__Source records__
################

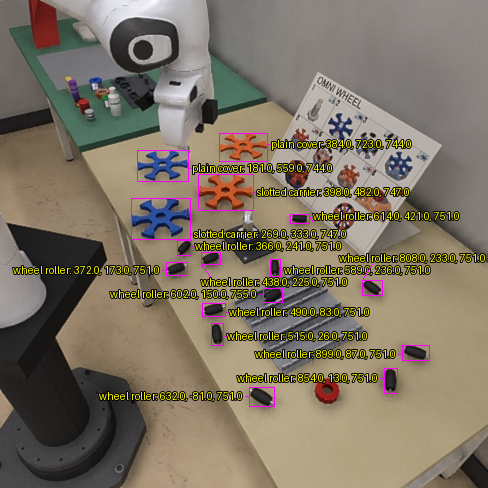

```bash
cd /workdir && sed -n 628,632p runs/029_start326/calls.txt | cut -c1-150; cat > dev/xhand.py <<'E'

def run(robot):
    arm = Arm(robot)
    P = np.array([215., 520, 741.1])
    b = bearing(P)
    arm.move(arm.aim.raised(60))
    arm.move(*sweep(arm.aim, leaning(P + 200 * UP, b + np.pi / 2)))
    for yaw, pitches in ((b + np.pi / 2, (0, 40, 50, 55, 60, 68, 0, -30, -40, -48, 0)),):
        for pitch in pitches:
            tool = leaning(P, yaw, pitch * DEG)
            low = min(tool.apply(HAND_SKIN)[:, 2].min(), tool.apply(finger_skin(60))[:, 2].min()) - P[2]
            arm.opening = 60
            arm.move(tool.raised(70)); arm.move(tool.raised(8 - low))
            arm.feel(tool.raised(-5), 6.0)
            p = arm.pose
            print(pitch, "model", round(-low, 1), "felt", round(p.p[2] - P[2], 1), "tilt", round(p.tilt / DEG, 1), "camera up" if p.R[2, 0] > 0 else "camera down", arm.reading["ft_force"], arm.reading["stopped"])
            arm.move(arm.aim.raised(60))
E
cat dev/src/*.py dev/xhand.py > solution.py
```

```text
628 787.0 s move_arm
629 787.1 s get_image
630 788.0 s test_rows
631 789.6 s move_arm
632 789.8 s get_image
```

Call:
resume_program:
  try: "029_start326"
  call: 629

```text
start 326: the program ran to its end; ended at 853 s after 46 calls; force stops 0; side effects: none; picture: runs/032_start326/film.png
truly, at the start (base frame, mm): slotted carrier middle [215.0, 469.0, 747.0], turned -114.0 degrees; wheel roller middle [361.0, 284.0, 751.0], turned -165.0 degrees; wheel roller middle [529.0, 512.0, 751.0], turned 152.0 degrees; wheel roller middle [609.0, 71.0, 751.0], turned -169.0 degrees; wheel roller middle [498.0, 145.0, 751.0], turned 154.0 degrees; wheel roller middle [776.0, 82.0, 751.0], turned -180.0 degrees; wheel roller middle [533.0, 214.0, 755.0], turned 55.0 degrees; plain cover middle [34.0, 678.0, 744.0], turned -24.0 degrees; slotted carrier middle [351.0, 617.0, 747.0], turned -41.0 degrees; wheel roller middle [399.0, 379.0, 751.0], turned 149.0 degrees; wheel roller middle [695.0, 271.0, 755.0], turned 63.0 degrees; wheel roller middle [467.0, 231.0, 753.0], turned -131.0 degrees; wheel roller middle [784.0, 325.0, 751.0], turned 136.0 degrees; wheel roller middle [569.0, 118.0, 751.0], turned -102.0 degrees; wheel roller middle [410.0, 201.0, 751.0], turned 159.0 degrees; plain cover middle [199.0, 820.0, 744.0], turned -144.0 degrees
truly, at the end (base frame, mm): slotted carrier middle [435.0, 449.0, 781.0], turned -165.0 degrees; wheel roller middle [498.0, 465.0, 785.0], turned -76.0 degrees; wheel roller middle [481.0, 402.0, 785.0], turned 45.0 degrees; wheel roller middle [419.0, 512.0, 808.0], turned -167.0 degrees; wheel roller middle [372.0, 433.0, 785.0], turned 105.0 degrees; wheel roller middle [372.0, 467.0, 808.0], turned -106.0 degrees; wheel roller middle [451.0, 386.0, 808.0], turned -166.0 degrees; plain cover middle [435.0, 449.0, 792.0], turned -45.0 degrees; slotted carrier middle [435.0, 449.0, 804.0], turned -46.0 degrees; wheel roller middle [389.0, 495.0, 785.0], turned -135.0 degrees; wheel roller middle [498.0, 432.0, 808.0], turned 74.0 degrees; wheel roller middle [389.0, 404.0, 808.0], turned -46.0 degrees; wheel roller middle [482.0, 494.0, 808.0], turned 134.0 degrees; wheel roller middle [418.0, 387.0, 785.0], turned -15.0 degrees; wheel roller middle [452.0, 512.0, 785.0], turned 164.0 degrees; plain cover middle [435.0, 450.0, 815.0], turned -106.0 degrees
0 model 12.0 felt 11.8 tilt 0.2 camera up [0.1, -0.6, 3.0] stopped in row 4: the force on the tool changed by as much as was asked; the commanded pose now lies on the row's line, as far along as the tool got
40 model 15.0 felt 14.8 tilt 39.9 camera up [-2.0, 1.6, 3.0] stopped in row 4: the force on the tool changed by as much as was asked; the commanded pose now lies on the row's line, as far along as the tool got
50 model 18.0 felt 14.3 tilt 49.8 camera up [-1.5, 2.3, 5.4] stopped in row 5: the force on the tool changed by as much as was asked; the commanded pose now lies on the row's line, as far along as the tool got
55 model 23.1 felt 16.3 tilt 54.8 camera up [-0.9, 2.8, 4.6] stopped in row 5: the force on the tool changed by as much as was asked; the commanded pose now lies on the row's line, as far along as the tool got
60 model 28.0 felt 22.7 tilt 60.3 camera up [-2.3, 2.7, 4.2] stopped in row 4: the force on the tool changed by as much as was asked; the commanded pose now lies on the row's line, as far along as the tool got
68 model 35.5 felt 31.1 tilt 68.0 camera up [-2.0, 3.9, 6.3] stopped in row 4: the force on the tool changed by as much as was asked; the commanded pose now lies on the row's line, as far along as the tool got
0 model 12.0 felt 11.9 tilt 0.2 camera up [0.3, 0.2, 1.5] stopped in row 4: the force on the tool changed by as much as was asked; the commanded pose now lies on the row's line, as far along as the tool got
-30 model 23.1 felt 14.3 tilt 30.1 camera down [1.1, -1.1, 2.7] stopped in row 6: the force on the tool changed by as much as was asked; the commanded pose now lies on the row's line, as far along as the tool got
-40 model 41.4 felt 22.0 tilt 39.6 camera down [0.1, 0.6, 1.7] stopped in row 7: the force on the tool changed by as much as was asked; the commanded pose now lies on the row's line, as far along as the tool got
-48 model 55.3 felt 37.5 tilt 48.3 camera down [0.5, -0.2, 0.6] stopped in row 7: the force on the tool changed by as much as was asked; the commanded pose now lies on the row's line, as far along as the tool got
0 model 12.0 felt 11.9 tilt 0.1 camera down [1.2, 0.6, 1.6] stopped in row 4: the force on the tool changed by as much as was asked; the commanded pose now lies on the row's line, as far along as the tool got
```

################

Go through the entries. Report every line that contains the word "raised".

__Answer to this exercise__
    arm.move(arm.aim.raised(60))
            arm.move(tool.raised(70)); arm.move(tool.raised(8 - low))
            arm.feel(tool.raised(-5), 6.0)
            arm.move(arm.aim.raised(60))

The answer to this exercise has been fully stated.